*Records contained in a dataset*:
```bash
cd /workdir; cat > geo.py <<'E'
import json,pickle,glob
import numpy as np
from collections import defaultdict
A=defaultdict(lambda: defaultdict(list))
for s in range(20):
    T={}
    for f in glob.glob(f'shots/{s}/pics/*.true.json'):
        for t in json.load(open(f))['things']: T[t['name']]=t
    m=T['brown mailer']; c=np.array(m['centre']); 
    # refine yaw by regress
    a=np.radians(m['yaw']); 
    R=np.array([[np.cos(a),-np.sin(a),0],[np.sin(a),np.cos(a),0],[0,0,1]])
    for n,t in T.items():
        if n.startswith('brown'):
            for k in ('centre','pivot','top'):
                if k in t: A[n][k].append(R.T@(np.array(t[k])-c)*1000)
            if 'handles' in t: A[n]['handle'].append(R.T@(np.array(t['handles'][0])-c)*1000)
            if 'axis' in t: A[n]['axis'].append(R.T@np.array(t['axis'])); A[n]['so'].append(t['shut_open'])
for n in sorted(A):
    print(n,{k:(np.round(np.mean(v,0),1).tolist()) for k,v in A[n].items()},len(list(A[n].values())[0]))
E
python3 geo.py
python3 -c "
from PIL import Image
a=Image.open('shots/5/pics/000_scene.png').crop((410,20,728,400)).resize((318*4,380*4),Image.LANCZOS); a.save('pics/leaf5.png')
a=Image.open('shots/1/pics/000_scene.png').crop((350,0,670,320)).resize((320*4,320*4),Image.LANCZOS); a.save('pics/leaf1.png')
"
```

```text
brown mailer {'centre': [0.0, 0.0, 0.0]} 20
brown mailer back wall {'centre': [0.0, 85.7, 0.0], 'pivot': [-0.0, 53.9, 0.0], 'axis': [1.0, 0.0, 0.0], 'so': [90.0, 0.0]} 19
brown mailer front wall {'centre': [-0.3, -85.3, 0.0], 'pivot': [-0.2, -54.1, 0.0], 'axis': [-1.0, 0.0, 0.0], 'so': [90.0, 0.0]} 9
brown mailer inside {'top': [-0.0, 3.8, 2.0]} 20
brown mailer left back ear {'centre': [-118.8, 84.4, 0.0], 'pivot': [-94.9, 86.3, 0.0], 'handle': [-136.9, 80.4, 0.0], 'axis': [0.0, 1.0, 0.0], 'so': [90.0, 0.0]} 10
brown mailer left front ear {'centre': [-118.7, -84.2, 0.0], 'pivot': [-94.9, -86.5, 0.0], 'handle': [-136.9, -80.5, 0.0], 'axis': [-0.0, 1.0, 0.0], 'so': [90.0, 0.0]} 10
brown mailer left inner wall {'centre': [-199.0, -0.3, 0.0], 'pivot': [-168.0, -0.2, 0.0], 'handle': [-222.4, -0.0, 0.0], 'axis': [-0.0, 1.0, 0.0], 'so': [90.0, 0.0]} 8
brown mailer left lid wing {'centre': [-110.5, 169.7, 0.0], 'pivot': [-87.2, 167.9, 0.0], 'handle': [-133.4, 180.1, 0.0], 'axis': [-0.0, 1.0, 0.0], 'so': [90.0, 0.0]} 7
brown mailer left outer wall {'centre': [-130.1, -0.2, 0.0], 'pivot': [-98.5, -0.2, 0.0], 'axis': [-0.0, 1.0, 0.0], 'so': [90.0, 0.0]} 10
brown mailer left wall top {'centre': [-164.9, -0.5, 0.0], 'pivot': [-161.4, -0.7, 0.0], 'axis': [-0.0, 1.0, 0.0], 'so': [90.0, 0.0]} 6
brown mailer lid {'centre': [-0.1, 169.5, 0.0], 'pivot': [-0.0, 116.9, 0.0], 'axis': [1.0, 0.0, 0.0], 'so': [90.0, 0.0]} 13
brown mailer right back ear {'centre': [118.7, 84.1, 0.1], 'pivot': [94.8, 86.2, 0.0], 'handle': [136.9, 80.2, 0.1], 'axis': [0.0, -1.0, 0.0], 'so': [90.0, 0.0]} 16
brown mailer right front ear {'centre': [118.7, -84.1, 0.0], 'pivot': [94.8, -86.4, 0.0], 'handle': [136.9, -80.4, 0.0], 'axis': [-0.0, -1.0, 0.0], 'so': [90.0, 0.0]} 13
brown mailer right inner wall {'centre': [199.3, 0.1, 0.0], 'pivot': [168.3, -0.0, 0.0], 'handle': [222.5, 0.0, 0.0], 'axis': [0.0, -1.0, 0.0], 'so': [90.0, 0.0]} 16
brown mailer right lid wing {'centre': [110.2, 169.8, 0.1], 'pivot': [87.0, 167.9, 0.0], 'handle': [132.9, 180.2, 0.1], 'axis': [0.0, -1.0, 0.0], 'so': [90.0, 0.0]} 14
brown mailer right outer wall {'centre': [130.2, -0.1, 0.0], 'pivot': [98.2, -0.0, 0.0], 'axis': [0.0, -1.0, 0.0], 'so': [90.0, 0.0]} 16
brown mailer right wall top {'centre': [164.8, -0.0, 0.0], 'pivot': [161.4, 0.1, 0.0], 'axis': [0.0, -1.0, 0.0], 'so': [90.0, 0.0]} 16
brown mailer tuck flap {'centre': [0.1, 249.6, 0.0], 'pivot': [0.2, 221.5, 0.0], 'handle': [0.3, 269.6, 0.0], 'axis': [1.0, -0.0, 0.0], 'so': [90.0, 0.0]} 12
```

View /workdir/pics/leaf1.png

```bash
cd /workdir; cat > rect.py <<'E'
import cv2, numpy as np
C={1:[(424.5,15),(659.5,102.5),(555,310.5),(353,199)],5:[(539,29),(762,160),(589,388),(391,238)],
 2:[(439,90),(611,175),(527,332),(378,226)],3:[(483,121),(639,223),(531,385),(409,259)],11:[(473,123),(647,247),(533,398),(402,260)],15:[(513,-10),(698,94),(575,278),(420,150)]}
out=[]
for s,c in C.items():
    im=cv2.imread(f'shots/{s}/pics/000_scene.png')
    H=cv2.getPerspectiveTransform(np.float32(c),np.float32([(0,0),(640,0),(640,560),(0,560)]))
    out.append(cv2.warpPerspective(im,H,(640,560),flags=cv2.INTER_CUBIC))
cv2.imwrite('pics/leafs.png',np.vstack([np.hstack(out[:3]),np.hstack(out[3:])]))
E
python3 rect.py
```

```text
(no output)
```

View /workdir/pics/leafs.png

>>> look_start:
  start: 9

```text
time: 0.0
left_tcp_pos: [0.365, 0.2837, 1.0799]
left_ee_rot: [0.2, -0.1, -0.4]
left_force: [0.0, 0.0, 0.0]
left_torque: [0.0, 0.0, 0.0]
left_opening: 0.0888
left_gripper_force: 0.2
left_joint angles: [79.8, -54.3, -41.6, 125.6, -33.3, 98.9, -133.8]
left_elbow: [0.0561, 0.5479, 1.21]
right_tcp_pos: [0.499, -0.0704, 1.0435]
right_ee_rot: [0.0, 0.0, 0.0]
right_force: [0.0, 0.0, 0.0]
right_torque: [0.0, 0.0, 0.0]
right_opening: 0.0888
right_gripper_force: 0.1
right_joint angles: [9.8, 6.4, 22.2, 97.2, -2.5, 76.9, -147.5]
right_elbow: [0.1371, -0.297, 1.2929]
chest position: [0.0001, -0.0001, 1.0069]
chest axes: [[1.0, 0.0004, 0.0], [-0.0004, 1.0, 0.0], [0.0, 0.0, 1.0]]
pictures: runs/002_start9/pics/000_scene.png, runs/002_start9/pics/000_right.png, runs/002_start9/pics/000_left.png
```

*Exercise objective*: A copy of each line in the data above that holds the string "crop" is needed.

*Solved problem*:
a=Image.open('shots/5/pics/000_scene.png').crop((410,20,728,400)).resize((318*4,380*4),Image.LANCZOS); a.save('pics/leaf5.png')
a=Image.open('shots/1/pics/000_scene.png').crop((350,0,670,320)).resize((320*4,320*4),Image.LANCZOS); a.save('pics/leaf1.png')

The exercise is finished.